Horn’s research modeling work led to the German government contacting her to assist with their foodborne illness response system at the German Federal Institute for Risk Assessment.

“I was working at a federal-level research institute together with logistics modelers who were also developing models of the network structure of the supply chain. We were working to adapt and implement the models so they could use them in actual outbreak settings,” Horn said.

As a postdoctoral fellow at Germany’s Kühne Logistics University, Horn’s work incorporated transport data to better understand foodborne disease contamination transmission across the German food supply system, from retailers to consumers.

Horn, who is also a Research Lead at the USC Viterbi Information Sciences Institute, joins the Epstein Department after her recent work as a Research Associate in the Department of Population and Public Health Sciences at Keck School of Medicine of USC, where her research covered infectious disease modeling, including COVID-19 modeling for Los Angeles County.

What Smartphones Can Tell us About our Food Habits

Most recently, Horn’s work has focused on using large-scale data on human mobility from smartphones to study eating behaviors, drawing on methods from computational social science. Horn said she is interested in how people of diverse backgrounds move around their environments to access food, how this links to their diet and health, and how this informs more optimized strategies for interventions to improve diets. Horn found that many of the data sources that could be harnessed for modeling foodborne disease could also be used to model nutrition.

“Understanding how people have access to food and food environments, the ways that people access food outlets, what food people eat and how that differs across different populations — we do a really poor job of measuring that at the systemic level,” Horn said. “Yet we have all of these data points that are being generated from our digital traces — like mobility, menus, food delivery, retail purchases — that we can study to understand what people are eating, how it differs across populations, and how those disparities perpetuate into public health problems.”

Horn said that most public health policy in the last century has focused on telling people what to eat in order to encourage balanced diets. It’s a policy approach that hasn’t worked, leading to increased efforts to understand the systemic issues that influence diet.

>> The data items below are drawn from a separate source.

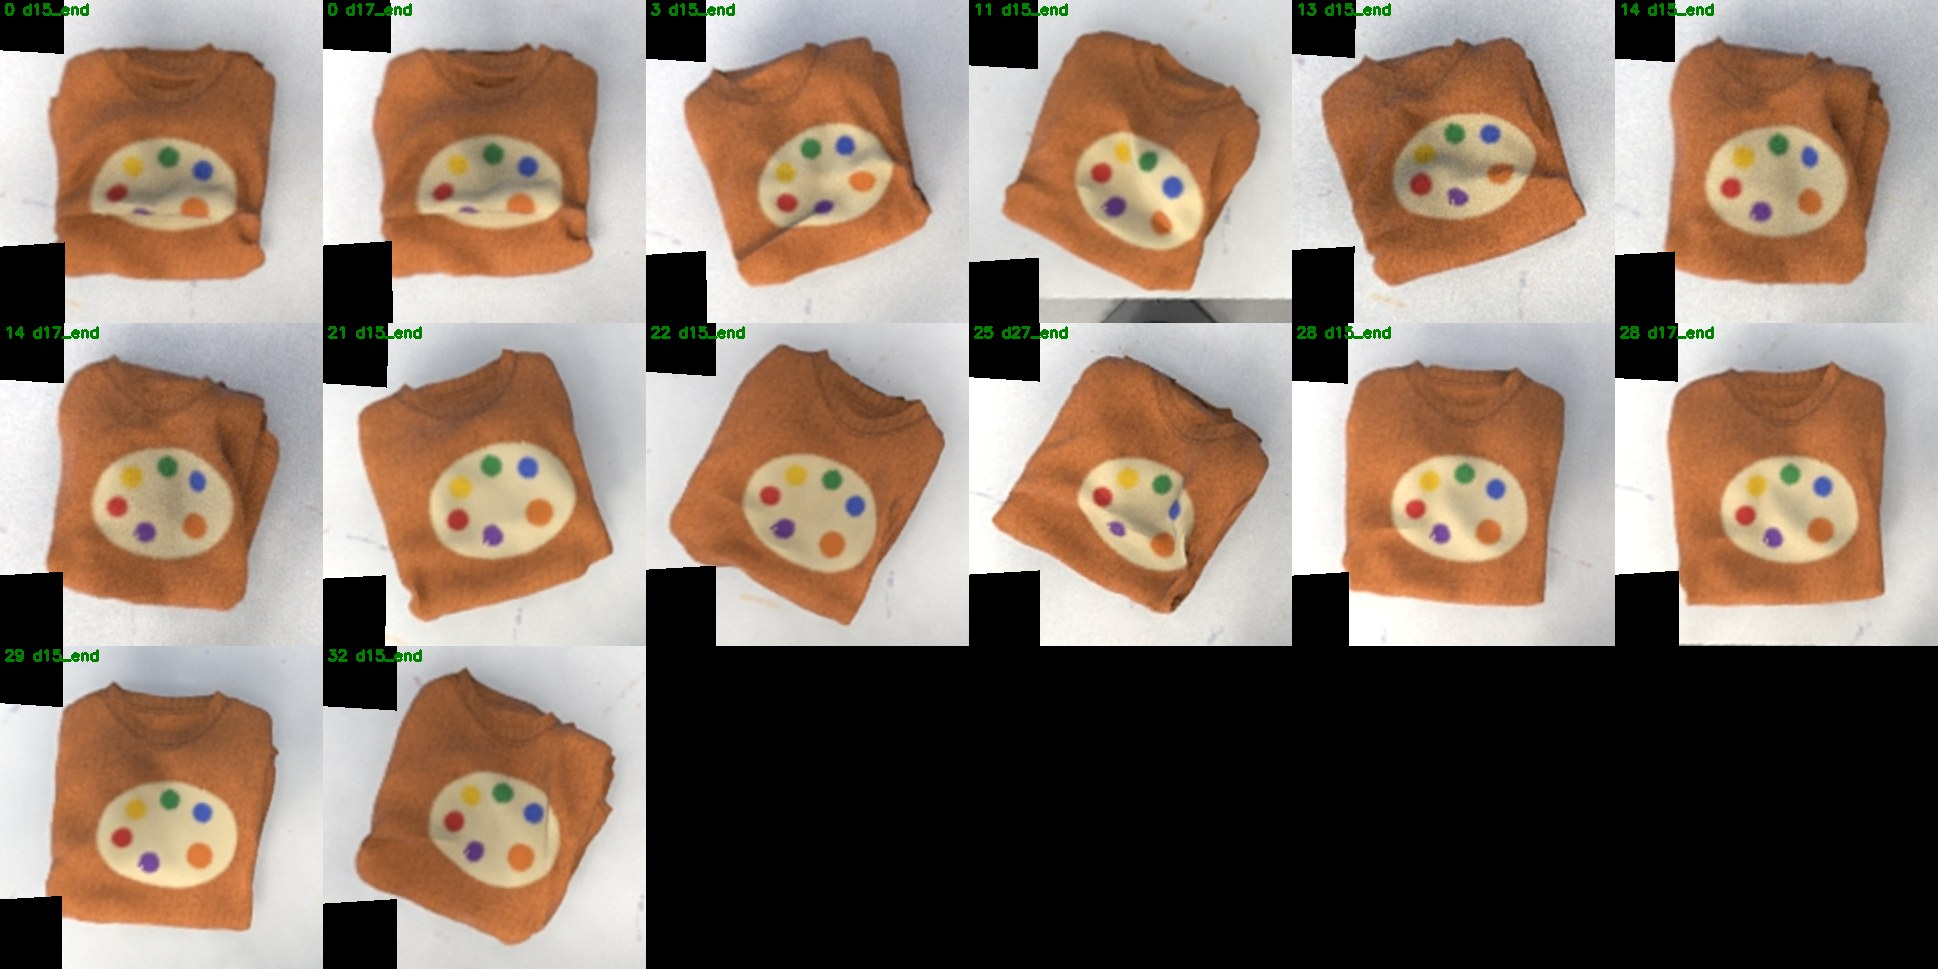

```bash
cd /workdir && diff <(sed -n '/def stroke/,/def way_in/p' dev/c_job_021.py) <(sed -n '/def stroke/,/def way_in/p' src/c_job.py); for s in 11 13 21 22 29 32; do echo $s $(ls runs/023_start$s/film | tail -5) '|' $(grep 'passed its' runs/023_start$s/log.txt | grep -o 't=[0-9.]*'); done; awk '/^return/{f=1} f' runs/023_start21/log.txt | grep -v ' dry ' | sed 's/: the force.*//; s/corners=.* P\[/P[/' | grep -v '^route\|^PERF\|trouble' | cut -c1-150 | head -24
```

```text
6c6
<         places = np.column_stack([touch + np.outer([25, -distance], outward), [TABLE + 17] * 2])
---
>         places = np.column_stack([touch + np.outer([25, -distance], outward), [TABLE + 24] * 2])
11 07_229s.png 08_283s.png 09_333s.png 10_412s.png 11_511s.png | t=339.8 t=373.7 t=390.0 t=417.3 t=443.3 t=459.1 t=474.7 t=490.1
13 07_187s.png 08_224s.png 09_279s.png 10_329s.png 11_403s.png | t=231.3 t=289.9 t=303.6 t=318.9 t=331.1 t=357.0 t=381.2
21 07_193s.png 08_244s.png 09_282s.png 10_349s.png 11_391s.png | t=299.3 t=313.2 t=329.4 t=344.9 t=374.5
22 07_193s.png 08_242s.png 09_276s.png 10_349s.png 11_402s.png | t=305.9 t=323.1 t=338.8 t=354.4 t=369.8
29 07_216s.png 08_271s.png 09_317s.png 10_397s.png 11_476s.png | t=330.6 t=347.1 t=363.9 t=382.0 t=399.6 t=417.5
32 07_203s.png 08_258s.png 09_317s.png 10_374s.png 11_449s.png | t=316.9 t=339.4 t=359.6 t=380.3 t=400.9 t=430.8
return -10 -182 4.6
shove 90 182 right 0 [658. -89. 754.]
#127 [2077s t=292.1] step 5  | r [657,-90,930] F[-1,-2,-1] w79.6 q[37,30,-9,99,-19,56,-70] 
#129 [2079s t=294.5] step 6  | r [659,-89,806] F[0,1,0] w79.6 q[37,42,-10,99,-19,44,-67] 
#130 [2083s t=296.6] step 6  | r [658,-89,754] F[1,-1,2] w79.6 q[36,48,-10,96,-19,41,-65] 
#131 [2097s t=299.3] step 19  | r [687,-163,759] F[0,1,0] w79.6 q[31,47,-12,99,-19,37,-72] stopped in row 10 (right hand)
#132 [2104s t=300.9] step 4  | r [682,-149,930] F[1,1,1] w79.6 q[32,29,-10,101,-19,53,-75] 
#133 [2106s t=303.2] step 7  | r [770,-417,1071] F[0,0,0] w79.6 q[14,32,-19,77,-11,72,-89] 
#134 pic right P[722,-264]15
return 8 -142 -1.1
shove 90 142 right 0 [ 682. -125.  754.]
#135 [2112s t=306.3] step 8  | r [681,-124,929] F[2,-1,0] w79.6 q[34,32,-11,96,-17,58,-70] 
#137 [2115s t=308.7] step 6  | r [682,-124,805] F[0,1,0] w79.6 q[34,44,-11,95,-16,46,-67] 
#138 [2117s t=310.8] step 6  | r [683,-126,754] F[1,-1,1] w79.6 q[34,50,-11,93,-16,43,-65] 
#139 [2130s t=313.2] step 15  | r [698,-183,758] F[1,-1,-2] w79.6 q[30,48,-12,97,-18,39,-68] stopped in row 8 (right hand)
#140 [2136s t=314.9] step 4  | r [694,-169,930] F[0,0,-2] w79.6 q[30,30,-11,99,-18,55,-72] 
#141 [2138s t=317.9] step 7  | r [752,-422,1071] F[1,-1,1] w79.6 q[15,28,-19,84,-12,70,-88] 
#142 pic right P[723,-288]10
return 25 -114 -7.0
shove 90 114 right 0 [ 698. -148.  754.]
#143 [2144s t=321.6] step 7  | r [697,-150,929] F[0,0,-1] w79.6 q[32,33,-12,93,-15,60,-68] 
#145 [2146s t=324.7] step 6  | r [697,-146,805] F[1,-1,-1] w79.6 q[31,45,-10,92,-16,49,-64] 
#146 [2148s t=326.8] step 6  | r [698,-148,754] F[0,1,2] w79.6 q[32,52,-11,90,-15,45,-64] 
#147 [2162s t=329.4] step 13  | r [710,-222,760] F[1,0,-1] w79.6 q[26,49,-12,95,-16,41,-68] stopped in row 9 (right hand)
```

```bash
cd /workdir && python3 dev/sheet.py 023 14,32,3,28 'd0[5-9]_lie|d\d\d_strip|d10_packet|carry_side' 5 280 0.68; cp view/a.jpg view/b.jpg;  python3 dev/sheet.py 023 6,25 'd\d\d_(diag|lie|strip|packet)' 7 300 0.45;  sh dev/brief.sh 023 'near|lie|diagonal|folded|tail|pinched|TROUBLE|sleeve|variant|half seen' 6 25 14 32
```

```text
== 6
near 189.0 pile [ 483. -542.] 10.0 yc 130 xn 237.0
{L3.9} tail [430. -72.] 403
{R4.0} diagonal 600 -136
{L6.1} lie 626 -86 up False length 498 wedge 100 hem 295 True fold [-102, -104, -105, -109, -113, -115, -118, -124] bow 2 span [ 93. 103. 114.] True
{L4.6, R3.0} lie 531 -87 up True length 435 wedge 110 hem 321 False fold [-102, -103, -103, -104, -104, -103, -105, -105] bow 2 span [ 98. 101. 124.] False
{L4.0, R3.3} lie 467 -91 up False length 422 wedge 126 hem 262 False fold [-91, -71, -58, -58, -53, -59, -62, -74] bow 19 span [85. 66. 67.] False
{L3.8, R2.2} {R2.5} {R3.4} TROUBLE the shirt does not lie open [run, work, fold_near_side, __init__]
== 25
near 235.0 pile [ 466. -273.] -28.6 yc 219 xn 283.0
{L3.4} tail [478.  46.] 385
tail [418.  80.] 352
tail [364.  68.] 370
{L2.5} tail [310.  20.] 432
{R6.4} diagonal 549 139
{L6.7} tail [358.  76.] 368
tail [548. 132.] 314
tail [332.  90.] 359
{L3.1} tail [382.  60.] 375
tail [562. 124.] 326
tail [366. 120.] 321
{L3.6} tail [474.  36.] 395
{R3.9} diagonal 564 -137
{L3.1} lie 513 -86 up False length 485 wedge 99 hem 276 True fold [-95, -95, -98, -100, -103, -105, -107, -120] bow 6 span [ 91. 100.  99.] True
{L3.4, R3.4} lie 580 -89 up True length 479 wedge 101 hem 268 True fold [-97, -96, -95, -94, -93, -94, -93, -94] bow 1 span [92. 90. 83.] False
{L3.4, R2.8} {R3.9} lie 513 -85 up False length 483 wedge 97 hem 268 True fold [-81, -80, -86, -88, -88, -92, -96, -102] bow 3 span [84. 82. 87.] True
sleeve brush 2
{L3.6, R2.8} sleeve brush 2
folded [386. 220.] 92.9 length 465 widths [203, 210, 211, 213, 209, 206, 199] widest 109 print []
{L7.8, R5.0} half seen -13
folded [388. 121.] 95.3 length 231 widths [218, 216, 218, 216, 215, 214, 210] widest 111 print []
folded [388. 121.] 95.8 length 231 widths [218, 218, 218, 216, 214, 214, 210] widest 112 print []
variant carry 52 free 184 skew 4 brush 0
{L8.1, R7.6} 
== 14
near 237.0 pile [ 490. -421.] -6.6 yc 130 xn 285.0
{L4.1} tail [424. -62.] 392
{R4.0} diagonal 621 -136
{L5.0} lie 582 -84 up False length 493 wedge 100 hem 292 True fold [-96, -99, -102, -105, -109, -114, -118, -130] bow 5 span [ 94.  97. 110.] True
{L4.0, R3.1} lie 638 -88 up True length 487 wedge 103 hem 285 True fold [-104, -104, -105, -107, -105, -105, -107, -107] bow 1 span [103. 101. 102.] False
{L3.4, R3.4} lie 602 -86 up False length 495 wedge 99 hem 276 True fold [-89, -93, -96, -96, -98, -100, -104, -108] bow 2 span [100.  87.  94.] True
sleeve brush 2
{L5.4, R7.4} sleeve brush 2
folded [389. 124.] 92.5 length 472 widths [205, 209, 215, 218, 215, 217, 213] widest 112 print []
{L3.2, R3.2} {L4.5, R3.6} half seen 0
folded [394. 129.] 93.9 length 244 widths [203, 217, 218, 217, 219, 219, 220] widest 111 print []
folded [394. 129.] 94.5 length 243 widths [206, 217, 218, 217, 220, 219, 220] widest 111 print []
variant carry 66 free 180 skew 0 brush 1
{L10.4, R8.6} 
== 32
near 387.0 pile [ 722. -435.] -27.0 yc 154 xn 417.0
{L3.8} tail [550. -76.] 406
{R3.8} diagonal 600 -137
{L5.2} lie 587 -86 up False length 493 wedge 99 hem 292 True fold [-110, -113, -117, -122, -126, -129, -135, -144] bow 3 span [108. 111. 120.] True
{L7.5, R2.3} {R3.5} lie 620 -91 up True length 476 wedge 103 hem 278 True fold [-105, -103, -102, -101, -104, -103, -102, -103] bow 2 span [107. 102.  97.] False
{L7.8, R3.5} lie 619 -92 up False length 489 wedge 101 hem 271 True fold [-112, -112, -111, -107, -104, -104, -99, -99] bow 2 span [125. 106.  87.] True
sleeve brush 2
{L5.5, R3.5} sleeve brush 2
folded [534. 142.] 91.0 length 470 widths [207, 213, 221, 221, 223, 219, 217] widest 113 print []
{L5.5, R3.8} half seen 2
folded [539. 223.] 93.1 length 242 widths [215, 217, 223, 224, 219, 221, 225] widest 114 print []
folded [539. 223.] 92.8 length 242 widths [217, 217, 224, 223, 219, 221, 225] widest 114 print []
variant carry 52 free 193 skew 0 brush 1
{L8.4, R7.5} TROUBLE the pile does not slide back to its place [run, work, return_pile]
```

“You may have heard of the concept of the food desert, which is a neighborhood that has low access to fresh food, for example, fresh fruit and vegetables, or what in public health nutrition is called a food swamp, which is a neighborhood where there’s a high saturation of fast-food outlets,” Horn said.

“What I wanted to do with the mobility data is to look beyond the home neighborhood to all the places that people go to throughout the day,” Horn said. “For example, if you work or do errands in a neighborhood that has a certain composition of healthy or unhealthy food outlets, how does that influence you in the food decisions that you make?”

Horn said she was looking forward to collaborating with her new colleagues in the Epstein Department, especially given their substantial optimization and logistics expertise.

“In the Information Sciences Institute, I’m working with really great machine learning scientists and people with natural language expertise and using that to develop aspects of my work, and I’m really excited about merging that with the insight and expertise in ISE around designing optimized policy level interventions. I’m also looking forward to further developing logistics models as they apply to the food supply chain and exploring intersections between large-scale food supply and distribution systems and the accessibility of nutritious, affordable foods in local food distribution systems.”